El “Sopas” era de por sí agresivo, le venía de nacimiento: su padre, don Cenobio, según decían las mujeres que había tenido, las golpeaba mucho, era violento y  bravucón también con los hombres pero muy malo para los golpes, y solía retar a cualquiera sin medir las consecuencias. Un día amaneció muerto en La Cuevita, que era un barrio muy bravo. De ahí que El Sopas trajera lo agresivo en las venas, y la pobre doña Anita tenía que perder la pena y correr por las calles para salvar su vida.

Los hijos de Anita y Gumersindo, alias El Sopas, eran Socorro –sin ironía-,  que le decían “la pico chulo”, quedó embarazada a la temprana edad de 14 años, ni siquiera como su madre que procreó a los 17; Jacinto, que aprendió a manejar y fue chofer de autobús por algunos años, hasta que se enfermó de diabetes y murió pronto de cirrosis; Benito, que se convirtió en migrante y se fue a Florida a la cosecha de cítricos, y Juanito, que siguió sus pasos y se fue al Valle de Texas.

La polémica de esta familia se calmó cuando los muchachos crecieron y algo transformó sus vidas, aunque por desgracia, eso ya no lo alcanzó a ver doña Anita, quien se consumió en el puesto de vendimia hasta la propia muerte.

Nuestra sociedad se empeña en dibujar a la familia conviviendo en un entorno idílico y pacífico, como una forma de enaltecer los valores de unión, solidaridad, amor. Sin embargo, la familia de Anita y Sopas es sólo un ejemplo de que la violencia permea desde la infancia y en los entornos que deberían ser seguros.
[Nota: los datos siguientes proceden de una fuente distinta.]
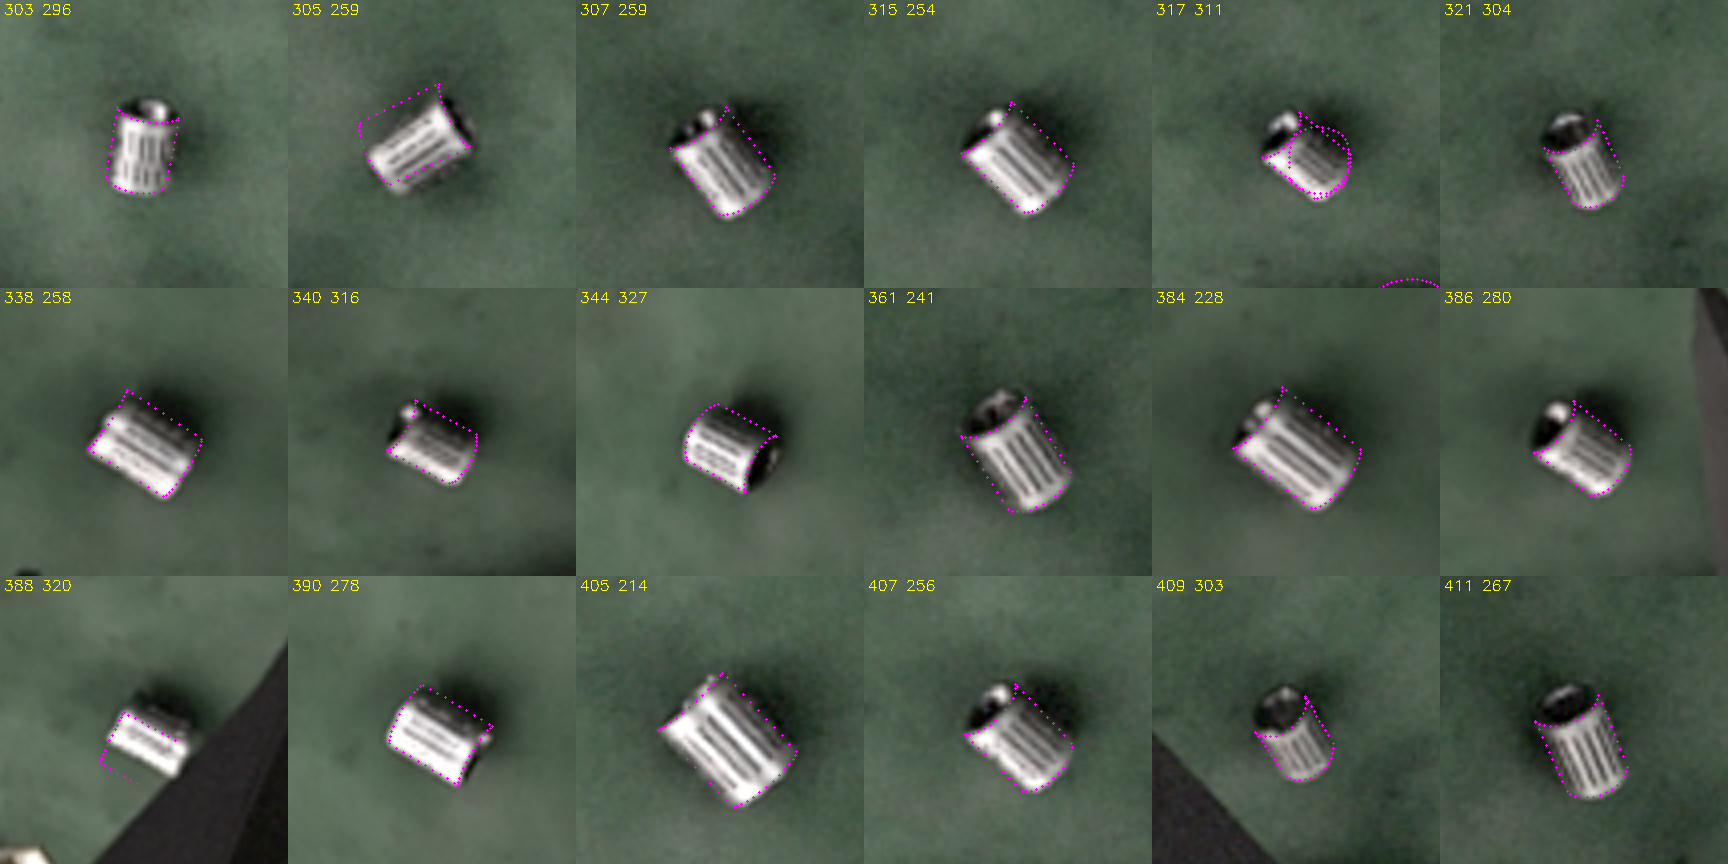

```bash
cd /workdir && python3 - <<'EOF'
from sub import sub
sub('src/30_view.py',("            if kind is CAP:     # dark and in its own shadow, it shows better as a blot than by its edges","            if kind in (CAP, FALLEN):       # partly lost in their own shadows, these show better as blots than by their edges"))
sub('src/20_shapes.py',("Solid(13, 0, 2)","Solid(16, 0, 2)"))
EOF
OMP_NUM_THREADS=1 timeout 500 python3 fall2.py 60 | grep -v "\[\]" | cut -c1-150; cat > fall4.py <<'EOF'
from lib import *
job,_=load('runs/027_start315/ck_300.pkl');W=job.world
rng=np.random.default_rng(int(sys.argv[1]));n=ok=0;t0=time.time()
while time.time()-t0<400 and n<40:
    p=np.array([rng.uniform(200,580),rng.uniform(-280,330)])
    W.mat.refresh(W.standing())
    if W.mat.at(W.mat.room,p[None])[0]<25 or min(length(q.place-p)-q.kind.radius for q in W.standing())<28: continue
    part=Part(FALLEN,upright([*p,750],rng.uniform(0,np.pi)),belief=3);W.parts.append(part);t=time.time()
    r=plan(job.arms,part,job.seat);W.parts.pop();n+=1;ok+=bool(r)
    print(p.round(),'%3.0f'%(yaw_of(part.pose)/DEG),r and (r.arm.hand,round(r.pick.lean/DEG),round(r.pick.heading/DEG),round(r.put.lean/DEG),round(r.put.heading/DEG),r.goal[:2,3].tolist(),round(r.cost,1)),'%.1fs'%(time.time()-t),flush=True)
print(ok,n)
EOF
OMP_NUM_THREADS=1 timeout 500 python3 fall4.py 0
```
Después de los pleitos nacidos en el corazón del hogar y llevados a la calle, los integrantes vivían una calma inestable que se destrozaba en el siguiente pleito. Por alguna extraña razón había un compromiso social que daba confianza, protección, apoyo mutuo y amor, muy a su estilo, a aquella familia tan conflictiva.

¿Habrá políticas públicas que atiendan preventivamente estos fenómenos?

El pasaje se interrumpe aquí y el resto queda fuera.